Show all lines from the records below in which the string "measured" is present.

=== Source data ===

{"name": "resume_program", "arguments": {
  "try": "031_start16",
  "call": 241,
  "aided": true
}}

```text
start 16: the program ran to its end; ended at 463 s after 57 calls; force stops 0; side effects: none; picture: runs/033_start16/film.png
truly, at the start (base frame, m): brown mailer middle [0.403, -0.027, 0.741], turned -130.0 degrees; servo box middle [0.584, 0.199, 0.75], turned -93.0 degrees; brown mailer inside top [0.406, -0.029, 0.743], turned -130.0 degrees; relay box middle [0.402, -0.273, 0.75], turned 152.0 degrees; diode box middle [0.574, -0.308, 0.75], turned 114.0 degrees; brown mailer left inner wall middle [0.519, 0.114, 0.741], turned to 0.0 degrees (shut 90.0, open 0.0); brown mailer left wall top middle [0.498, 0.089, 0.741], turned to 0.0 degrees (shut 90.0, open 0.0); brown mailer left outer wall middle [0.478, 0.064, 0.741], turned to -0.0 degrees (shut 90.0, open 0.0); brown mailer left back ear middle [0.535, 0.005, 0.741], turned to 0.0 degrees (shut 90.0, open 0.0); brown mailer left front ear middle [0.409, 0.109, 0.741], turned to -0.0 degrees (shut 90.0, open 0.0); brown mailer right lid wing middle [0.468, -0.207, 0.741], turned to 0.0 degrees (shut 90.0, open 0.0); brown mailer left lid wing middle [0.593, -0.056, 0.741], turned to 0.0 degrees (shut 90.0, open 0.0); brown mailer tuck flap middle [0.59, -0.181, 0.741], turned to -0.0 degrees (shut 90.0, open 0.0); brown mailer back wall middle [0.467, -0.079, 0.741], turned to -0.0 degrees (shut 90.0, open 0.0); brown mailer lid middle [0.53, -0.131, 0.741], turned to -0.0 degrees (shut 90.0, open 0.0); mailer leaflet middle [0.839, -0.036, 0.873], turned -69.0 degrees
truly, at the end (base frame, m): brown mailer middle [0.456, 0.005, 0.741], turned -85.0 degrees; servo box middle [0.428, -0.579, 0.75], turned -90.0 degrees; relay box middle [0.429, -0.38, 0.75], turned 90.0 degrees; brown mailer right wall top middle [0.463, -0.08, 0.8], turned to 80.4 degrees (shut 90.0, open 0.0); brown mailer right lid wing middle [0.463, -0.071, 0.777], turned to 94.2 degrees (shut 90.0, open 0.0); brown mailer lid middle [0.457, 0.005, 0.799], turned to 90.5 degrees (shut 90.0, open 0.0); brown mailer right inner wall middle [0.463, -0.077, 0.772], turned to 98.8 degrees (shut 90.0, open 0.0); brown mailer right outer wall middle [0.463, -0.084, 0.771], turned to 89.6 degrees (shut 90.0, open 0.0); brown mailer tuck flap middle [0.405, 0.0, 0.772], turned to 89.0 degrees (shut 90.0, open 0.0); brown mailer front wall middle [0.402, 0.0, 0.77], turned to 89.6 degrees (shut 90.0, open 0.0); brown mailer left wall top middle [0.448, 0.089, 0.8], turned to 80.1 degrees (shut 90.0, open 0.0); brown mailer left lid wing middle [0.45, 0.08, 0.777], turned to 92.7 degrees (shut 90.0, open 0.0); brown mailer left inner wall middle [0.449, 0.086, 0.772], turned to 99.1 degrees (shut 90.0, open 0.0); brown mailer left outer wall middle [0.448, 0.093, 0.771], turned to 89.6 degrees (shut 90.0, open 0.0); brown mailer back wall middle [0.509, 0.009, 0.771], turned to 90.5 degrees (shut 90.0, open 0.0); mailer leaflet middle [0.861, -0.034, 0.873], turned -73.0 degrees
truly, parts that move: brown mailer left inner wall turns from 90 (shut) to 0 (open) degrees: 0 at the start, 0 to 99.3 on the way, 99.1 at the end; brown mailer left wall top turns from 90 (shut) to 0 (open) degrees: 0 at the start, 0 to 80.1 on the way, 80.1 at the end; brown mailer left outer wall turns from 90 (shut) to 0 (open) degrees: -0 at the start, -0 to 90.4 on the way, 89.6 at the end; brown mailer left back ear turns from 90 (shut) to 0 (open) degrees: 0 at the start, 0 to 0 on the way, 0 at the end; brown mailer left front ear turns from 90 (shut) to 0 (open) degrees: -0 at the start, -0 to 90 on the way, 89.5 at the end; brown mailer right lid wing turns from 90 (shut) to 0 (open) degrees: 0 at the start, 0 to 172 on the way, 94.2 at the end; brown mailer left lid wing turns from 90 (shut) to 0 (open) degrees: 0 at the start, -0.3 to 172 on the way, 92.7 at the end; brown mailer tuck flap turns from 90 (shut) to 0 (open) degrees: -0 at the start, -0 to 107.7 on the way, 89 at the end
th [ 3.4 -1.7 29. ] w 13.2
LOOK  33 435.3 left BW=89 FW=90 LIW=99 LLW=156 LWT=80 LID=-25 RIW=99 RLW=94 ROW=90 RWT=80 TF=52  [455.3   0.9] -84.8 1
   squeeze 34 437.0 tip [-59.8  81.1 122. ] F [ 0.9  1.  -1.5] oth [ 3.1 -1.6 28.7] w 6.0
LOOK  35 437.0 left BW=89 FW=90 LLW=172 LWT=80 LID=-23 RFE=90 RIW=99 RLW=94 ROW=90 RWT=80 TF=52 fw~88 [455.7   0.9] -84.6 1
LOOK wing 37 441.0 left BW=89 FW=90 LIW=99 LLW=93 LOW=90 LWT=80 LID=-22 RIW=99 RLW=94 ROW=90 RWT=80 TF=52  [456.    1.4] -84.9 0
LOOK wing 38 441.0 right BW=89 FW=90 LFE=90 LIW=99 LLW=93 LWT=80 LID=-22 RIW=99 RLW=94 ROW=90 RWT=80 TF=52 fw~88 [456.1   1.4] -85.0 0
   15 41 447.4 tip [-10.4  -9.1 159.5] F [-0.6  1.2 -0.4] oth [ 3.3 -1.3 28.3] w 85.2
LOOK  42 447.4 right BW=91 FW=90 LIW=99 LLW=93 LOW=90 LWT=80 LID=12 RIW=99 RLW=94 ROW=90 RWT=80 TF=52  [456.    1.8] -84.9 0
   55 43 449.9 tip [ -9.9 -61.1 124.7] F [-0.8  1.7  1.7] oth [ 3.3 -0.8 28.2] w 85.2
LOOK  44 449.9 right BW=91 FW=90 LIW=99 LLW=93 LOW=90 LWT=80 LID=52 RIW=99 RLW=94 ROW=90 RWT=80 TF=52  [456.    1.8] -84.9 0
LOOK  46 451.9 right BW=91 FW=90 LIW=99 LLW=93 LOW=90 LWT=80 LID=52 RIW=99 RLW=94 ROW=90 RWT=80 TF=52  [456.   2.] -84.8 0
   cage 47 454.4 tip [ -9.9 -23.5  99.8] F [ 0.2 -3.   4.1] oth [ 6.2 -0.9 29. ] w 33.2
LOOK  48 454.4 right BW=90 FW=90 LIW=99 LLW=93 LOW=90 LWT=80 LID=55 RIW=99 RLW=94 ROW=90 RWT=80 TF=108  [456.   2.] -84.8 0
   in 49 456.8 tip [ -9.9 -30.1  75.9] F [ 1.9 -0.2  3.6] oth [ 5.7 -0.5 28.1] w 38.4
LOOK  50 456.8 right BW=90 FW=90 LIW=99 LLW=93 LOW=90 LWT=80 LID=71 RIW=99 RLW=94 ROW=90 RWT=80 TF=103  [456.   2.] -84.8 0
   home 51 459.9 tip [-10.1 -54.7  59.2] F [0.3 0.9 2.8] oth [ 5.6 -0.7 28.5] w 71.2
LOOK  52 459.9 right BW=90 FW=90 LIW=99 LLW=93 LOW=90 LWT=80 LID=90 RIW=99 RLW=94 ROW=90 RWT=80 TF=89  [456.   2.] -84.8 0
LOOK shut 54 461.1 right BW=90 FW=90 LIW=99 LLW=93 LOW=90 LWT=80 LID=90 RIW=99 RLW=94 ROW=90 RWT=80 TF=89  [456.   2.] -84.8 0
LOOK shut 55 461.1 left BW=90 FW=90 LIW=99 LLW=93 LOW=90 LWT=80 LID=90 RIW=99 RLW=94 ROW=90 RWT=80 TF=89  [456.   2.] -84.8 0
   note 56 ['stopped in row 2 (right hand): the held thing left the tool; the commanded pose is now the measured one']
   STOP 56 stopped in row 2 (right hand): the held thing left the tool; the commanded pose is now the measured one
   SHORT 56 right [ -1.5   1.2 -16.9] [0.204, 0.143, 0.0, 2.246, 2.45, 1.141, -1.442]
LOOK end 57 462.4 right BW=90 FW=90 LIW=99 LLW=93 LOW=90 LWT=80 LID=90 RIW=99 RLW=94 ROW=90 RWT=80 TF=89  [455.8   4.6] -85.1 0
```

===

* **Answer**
   note 56 ['stopped in row 2 (right hand): the held thing left the tool; the commanded pose is now the measured one']
   STOP 56 stopped in row 2 (right hand): the held thing left the tool; the commanded pose is now the measured one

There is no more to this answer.